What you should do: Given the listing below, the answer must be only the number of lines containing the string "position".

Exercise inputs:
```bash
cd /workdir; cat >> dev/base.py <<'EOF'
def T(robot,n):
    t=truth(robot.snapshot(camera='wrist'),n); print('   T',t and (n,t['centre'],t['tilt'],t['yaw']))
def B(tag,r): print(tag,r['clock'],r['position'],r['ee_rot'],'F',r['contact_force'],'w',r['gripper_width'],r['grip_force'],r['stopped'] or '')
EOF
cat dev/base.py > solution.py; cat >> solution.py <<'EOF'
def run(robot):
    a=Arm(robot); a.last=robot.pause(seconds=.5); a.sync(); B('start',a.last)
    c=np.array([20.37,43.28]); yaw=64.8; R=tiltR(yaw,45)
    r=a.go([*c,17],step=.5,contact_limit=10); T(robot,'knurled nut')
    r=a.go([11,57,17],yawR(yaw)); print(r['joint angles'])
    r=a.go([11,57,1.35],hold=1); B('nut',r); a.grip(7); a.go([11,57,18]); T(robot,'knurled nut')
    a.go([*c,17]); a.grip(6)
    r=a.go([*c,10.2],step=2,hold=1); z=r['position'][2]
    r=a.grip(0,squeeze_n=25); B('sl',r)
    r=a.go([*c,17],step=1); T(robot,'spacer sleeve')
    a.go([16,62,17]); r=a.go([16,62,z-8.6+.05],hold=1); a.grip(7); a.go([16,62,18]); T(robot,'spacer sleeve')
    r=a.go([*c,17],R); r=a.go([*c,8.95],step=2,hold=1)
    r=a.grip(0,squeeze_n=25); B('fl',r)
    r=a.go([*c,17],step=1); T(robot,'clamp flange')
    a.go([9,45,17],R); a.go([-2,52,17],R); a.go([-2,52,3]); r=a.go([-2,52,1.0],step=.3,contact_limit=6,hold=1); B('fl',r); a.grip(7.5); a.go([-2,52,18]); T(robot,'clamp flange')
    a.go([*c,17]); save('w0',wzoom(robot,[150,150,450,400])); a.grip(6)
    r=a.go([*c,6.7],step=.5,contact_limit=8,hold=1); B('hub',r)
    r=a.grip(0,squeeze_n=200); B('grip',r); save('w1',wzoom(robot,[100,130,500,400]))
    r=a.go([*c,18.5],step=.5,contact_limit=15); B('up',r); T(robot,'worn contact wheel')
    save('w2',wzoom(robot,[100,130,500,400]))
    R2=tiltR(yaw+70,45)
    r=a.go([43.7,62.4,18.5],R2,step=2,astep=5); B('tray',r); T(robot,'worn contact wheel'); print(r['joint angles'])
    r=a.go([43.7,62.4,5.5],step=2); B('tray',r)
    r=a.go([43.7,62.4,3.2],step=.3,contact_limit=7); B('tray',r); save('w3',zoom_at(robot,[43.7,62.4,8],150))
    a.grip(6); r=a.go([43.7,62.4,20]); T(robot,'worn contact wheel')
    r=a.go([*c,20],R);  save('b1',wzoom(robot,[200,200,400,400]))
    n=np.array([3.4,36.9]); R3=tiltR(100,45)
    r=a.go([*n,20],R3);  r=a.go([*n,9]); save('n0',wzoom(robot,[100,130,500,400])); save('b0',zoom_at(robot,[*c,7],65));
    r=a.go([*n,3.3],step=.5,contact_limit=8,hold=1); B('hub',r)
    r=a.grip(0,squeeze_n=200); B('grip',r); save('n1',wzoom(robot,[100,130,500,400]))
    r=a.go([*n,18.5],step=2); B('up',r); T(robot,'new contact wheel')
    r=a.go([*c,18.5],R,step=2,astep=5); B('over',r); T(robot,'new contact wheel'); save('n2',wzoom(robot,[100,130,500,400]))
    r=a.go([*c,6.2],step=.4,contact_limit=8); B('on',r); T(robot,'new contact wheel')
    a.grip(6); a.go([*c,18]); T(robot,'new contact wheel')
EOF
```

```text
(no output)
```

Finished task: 2